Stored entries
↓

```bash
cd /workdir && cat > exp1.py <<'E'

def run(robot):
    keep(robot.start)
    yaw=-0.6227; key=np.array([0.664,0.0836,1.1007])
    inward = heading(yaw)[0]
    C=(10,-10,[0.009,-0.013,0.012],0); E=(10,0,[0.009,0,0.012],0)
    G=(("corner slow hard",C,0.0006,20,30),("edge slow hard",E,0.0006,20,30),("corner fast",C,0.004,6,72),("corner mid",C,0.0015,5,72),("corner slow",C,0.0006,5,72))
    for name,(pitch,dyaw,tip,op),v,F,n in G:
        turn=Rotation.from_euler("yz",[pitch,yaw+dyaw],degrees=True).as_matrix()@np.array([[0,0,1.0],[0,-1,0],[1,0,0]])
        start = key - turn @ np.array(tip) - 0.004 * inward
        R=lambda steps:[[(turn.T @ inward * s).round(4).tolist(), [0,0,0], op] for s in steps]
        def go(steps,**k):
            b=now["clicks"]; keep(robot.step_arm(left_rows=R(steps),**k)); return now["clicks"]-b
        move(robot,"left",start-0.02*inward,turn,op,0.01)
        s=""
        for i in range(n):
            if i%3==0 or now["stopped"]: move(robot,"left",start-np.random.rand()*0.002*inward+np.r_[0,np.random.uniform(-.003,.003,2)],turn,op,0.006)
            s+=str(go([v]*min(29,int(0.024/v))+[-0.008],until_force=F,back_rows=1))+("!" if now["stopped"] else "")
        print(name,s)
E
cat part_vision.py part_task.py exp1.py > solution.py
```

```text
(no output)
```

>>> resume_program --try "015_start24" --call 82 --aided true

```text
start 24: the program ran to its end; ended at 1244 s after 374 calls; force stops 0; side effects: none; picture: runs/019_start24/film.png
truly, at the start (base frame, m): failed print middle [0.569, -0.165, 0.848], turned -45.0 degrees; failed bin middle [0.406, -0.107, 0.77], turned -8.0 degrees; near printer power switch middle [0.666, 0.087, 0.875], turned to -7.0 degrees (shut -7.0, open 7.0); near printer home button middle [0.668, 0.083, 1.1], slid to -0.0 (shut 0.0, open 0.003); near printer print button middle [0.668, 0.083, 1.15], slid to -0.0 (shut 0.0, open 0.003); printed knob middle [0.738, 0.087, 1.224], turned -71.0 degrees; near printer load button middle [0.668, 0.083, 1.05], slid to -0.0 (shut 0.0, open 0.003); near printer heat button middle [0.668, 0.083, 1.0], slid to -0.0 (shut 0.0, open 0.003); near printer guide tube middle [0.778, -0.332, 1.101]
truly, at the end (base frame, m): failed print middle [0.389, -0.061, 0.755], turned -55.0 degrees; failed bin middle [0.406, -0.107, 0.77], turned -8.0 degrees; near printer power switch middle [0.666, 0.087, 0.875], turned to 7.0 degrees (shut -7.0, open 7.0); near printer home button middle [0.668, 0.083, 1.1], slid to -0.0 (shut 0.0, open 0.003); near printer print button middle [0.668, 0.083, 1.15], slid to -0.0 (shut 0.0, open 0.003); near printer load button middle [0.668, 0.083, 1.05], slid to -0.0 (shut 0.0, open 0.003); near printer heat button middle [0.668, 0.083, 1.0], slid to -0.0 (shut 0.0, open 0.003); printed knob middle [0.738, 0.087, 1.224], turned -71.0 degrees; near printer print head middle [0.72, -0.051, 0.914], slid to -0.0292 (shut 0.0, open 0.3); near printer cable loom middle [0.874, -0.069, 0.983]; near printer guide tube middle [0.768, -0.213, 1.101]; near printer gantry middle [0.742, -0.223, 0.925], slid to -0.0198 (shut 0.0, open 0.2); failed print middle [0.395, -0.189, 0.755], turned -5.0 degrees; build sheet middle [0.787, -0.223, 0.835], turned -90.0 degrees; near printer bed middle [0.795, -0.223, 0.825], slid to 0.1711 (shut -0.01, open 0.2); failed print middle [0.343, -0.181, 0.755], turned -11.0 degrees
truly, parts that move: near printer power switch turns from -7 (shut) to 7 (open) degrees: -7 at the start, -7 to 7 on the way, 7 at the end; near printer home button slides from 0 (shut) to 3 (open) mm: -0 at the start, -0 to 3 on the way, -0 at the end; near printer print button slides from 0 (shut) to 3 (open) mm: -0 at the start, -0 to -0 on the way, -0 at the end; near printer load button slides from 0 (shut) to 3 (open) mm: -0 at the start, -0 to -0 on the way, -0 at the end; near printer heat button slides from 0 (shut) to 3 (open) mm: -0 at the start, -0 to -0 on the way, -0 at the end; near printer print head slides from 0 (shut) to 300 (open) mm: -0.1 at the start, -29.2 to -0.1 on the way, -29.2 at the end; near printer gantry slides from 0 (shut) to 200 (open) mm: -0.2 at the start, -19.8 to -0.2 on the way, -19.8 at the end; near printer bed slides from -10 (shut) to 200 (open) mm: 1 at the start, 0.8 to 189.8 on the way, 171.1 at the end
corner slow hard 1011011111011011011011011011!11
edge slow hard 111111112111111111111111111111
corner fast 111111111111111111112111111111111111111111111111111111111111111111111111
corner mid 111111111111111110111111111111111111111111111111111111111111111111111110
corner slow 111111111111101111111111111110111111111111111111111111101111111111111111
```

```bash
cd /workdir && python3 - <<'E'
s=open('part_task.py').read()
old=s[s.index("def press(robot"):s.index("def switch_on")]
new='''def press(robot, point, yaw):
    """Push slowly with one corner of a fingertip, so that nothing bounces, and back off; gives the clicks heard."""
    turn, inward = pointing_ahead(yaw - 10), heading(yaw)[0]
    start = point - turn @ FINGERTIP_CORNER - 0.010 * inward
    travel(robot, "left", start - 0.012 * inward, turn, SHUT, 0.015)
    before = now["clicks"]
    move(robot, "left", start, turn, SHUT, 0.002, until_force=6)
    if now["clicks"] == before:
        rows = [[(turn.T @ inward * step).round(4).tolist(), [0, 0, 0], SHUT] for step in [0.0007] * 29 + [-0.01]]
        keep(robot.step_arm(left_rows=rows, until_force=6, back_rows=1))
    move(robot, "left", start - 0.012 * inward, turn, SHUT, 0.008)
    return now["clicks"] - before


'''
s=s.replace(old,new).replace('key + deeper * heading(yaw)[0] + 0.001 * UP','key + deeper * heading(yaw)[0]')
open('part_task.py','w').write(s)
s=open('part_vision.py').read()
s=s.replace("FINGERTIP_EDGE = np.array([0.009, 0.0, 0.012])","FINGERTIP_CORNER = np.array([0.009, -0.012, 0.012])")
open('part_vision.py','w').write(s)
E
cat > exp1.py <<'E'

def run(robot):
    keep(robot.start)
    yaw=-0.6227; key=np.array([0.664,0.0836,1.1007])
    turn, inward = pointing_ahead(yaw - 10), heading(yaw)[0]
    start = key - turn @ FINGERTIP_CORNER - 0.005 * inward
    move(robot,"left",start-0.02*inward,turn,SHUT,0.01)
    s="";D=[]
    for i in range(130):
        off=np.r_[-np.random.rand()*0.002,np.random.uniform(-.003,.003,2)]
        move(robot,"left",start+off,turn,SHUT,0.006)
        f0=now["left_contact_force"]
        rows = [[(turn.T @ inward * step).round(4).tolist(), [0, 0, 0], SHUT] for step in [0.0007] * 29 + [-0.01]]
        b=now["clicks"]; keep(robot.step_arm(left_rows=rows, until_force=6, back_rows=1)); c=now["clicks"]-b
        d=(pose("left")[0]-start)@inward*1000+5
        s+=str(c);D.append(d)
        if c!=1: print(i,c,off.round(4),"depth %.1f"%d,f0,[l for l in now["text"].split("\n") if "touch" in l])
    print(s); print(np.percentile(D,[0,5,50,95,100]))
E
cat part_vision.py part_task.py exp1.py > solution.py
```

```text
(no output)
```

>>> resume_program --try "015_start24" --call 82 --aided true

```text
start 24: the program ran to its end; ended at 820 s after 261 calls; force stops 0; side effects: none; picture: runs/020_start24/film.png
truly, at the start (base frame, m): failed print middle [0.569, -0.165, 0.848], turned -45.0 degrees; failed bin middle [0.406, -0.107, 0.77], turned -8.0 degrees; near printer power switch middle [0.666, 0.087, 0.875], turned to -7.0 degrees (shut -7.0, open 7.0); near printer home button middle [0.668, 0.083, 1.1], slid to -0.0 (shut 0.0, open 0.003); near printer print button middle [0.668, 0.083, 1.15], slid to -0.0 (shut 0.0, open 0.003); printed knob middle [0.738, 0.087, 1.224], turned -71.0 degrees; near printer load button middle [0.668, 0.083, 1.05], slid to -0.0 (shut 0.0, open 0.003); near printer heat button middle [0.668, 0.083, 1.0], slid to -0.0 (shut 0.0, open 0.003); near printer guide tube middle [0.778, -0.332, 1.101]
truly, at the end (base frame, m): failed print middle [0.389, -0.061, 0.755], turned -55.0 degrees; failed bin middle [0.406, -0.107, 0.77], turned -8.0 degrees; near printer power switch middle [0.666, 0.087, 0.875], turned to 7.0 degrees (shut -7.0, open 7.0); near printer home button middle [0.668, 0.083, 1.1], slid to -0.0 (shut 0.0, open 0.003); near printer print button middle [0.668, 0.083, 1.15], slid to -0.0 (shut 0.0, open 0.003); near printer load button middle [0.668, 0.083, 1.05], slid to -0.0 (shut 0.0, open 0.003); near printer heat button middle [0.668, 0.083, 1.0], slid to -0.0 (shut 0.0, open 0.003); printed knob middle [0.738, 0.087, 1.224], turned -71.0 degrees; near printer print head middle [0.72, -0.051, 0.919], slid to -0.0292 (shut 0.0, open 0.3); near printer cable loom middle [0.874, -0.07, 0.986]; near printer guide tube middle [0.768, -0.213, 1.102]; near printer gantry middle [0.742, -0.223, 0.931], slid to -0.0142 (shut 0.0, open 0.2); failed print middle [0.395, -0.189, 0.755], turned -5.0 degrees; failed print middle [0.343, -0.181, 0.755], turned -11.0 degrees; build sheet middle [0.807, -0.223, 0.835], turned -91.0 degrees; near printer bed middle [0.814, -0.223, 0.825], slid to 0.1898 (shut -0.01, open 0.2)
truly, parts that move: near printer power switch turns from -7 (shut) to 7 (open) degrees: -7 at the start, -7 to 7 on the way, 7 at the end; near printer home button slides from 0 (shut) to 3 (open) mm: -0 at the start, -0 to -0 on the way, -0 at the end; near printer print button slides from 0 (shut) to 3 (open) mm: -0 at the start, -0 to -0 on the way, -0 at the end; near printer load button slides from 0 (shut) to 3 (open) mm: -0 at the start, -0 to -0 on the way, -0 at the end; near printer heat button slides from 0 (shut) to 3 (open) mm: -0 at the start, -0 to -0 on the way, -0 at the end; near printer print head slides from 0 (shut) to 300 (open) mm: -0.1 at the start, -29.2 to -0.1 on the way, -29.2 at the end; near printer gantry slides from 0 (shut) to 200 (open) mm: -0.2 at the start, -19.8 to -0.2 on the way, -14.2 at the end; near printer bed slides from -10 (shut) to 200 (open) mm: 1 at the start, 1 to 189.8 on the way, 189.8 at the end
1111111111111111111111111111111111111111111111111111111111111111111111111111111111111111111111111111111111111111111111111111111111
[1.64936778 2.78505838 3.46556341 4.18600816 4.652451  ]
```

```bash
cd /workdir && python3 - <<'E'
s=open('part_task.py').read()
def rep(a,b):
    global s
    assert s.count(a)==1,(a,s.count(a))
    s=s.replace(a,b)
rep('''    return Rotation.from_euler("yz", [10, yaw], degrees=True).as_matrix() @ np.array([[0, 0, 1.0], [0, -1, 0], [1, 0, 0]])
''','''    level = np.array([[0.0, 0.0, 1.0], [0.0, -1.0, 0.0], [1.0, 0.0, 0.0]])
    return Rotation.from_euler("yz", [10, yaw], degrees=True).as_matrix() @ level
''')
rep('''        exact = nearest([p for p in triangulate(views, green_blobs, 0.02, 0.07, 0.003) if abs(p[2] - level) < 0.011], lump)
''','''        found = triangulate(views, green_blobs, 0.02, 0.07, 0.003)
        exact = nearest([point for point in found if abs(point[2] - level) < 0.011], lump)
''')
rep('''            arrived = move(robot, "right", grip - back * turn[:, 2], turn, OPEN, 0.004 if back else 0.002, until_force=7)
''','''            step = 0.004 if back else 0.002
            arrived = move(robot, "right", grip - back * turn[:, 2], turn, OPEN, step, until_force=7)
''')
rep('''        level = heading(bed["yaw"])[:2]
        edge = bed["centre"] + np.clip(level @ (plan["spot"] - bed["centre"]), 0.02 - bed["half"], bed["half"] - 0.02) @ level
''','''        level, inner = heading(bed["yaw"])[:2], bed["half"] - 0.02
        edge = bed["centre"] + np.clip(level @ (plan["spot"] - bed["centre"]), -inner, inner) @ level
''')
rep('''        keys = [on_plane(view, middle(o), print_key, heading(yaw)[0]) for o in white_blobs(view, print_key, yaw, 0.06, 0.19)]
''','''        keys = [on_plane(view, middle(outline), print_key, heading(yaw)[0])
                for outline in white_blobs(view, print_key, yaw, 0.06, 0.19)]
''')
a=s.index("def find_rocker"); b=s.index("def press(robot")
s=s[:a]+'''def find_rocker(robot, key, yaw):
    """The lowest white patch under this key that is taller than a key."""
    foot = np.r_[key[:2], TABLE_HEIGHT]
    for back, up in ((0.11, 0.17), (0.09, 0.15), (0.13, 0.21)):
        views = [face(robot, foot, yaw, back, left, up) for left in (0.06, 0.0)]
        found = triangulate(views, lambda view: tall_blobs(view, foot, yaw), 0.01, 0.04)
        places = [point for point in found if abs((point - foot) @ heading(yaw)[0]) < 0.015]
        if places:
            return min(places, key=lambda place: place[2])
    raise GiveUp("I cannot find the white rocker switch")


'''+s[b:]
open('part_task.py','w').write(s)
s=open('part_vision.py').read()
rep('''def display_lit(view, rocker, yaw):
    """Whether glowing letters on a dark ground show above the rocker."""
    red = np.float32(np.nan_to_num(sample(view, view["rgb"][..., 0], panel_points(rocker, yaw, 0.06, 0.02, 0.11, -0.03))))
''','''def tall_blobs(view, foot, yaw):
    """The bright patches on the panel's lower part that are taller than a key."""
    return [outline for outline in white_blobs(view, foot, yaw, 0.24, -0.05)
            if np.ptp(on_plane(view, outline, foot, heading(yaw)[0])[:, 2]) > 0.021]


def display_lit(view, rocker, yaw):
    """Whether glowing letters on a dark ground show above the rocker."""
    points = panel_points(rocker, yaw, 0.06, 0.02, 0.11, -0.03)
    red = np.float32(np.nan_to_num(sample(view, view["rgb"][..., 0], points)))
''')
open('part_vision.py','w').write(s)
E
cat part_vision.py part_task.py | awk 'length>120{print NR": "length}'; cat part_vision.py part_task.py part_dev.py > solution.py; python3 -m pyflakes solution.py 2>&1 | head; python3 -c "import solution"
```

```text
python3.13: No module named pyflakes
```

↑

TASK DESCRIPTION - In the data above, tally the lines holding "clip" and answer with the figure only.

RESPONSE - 2